En la playa nos recibieron con gritos de júbilo. Habían terminado todos los trabajos en el barco, así que era hora de pensar en como desembarrancarlo. Entonces nos ocurrió lo más extraño: la tierra empezó a hundirse, como si el mar se la estuviese tragando. Corrimos hacia el barco y desde allí fuimos viendo como la isla desparecía ante nuestros ojos.
Al volver a la península toda mi vida había dado un giro. Decidí ponerme a estudiar y desde aquel día los libros se convirtieron en mi prioridad absoluta. Así fui descubriendo que aquella isla en la que estuve tiene el nombre de San Borondón. En el siglo VI un monje irlandés llamado san Brandan de Clonfert salió de su tierra con el objetivo de encontrar el paraíso bíblico. Llegando el día de Pascua avistaron esta isla, a la que descendieron para honrar la festividad con una comida. A la mañana siguiente se vieron obligados, al igual que nosotros, a abandonar la isla porque esta desaparecía. La leyenda sigue y cuenta que Dios le reveló al santo que la pascua la habían celebrado sobre Jasconius, el primer pez que pobló los mares. No es la única historia que se cuenta de la isla, son muchos los navegantes que han creído pisarla, tantos que hasta el siglo XVIII aparecía en las cartas de navegación. Dicen los que no creen en estas cosas que siempre hay una explicación para poder descartar lo sobrenatural, tal vez sean efectos ópticos o quizá meteorológicos, también hay estudios sobre ello. De la misma forma, yo me pregunto cuál será la explicación a la historia del doble.

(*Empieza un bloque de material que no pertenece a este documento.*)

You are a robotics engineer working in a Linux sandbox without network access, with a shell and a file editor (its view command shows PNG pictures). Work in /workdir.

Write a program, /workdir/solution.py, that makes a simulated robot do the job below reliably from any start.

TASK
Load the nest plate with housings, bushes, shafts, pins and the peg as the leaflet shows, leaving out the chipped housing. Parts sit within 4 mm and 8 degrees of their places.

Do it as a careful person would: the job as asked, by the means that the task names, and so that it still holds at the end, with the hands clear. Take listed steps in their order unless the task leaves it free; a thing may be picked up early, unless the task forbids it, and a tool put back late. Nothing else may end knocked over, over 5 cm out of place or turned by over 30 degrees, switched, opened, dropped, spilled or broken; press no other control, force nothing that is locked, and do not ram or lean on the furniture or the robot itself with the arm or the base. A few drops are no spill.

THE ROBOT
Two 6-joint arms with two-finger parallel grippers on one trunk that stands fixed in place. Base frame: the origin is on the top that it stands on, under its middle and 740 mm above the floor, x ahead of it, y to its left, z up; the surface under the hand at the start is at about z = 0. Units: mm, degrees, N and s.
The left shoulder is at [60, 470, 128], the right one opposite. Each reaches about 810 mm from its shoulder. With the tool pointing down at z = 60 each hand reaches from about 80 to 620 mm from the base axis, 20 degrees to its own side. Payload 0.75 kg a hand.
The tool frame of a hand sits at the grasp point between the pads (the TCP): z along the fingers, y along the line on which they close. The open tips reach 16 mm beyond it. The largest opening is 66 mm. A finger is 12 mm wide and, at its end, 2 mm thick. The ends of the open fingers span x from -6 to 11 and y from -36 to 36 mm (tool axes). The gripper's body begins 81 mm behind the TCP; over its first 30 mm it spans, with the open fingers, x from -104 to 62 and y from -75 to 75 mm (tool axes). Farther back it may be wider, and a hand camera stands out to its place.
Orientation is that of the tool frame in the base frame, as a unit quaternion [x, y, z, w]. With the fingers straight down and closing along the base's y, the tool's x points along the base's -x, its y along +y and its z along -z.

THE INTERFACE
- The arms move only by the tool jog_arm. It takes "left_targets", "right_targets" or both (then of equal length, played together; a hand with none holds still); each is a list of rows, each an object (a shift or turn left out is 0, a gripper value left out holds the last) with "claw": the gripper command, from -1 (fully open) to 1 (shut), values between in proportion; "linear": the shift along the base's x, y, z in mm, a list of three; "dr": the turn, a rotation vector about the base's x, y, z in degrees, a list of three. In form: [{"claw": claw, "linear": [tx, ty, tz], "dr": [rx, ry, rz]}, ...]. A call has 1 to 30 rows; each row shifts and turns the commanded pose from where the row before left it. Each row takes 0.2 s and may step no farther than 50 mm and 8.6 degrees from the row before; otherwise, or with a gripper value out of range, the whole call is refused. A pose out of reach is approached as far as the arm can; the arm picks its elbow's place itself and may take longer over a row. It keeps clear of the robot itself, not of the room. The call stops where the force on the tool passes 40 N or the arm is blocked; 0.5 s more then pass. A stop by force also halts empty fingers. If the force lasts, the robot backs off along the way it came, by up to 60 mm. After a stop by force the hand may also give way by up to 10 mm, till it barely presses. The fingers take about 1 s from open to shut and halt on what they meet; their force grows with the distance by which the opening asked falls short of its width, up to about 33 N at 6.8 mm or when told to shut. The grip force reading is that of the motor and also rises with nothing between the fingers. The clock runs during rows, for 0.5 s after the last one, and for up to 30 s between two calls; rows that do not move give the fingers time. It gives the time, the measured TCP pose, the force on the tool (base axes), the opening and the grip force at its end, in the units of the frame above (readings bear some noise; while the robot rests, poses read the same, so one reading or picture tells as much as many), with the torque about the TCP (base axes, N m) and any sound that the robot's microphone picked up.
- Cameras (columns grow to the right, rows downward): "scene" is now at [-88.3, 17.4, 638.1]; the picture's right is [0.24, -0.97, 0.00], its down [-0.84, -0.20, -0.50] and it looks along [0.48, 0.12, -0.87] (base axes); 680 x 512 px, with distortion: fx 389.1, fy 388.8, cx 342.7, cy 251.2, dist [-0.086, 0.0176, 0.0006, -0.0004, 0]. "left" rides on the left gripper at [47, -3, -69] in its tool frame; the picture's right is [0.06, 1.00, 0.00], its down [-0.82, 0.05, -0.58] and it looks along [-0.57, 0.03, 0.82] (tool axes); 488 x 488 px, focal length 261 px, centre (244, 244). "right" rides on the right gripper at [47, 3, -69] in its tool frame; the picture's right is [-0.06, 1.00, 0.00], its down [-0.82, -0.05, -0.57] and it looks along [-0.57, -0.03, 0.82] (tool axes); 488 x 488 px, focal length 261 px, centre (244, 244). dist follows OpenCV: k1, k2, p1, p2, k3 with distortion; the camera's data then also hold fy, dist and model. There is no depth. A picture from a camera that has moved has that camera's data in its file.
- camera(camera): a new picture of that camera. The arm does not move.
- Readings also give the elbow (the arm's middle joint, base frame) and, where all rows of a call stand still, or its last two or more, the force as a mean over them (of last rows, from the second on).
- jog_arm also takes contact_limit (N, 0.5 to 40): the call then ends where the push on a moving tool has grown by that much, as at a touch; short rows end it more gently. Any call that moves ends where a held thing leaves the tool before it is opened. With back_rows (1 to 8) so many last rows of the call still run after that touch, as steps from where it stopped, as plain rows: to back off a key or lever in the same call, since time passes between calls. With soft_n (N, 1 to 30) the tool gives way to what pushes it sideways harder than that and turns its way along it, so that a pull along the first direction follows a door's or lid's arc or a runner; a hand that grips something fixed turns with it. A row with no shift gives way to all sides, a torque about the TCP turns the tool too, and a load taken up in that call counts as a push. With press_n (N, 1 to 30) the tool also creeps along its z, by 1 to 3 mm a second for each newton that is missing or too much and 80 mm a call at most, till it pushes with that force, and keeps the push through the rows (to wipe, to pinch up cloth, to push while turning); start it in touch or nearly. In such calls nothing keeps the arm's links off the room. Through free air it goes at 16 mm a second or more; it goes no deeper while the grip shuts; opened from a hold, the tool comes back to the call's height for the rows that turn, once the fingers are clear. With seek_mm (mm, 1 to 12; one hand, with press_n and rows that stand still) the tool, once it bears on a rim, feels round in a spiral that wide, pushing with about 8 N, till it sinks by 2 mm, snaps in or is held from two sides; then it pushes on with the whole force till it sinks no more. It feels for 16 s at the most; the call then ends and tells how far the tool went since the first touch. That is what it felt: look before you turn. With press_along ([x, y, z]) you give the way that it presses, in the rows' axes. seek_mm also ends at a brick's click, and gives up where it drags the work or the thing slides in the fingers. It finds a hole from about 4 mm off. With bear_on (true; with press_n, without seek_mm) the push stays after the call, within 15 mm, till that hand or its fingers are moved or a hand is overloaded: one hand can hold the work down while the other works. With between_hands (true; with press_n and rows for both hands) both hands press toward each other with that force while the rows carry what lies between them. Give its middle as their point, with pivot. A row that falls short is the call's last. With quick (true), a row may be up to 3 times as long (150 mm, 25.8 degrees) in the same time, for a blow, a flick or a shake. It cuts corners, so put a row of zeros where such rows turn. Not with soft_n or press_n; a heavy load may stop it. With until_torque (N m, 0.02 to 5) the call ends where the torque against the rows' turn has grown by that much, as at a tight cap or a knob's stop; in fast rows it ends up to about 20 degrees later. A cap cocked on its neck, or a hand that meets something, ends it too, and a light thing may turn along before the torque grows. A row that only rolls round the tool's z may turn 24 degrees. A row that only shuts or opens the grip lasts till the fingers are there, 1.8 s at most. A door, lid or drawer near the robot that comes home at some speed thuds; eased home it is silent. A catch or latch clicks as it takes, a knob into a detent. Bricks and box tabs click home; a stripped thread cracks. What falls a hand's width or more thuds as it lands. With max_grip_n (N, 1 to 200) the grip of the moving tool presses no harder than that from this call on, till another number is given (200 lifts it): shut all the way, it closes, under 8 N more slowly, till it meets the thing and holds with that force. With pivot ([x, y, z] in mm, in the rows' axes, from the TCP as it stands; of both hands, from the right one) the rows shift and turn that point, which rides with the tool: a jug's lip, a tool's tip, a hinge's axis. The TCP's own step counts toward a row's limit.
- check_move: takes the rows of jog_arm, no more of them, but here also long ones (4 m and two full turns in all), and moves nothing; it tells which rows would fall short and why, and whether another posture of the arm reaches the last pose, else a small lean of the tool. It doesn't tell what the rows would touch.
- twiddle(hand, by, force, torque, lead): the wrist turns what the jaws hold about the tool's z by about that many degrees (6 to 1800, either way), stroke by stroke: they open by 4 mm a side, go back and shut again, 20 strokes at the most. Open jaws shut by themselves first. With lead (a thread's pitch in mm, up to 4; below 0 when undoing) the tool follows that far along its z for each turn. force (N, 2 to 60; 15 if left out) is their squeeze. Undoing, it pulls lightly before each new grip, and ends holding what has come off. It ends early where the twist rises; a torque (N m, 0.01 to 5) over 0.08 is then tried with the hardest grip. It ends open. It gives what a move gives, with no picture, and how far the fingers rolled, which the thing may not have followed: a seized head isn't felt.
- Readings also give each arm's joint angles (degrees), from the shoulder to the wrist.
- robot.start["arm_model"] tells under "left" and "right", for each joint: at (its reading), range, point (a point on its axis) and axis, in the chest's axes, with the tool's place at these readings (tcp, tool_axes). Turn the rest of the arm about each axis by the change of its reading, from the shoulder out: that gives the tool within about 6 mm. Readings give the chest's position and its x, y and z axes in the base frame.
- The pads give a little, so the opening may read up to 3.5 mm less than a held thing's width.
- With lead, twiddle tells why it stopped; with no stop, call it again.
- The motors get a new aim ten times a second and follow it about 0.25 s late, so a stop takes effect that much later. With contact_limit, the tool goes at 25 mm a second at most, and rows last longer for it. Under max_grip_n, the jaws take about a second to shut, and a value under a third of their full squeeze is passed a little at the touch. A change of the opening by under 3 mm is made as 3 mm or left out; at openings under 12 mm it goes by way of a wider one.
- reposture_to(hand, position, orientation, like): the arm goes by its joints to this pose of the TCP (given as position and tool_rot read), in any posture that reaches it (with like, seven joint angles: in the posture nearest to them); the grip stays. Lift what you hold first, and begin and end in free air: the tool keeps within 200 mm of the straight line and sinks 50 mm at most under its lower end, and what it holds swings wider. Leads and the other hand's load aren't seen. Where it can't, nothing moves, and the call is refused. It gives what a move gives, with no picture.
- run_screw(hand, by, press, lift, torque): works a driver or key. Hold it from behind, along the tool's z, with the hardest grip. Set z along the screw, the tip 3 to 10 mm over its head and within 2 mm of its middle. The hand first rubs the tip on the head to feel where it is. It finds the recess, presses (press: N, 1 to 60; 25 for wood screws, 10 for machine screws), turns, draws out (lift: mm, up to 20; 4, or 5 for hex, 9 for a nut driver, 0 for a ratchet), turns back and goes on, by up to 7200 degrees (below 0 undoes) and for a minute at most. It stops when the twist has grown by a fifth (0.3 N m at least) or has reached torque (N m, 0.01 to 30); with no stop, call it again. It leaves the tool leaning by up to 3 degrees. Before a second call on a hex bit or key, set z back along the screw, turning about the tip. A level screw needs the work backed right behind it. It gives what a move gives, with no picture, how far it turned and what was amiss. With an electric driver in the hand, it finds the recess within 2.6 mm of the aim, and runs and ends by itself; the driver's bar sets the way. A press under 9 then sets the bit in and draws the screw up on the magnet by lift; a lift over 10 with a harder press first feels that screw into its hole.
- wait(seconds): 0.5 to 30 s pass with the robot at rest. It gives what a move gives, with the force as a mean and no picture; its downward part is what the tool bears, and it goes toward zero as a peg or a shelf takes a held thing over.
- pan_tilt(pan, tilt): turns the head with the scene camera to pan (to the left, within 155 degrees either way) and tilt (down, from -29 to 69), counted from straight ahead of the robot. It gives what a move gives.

Nota: El paisaje de este relato surgió de la idea de seguir buscando otras islas inexistentes en la red que me llevó primero a encontrar la isla de San Borondón a través del artículo de la revista Rincones del Atlántico y del proyecto realizado por Tarek Ode y David Olivera (del que están sacadas las fotografías y dibujo que ilustran este relato), posteriormente a conocer más del mitológico San Brendan a través de La Navigatio Sancti Brandani y finalmente a curiosear por la parte científica de la que nada usé en el relato. Paisaje e historia forman un todo, no podrían existir las revelaciones del doble de Franco si no hubiese encontrado la isla que permitía que todo fuese posible.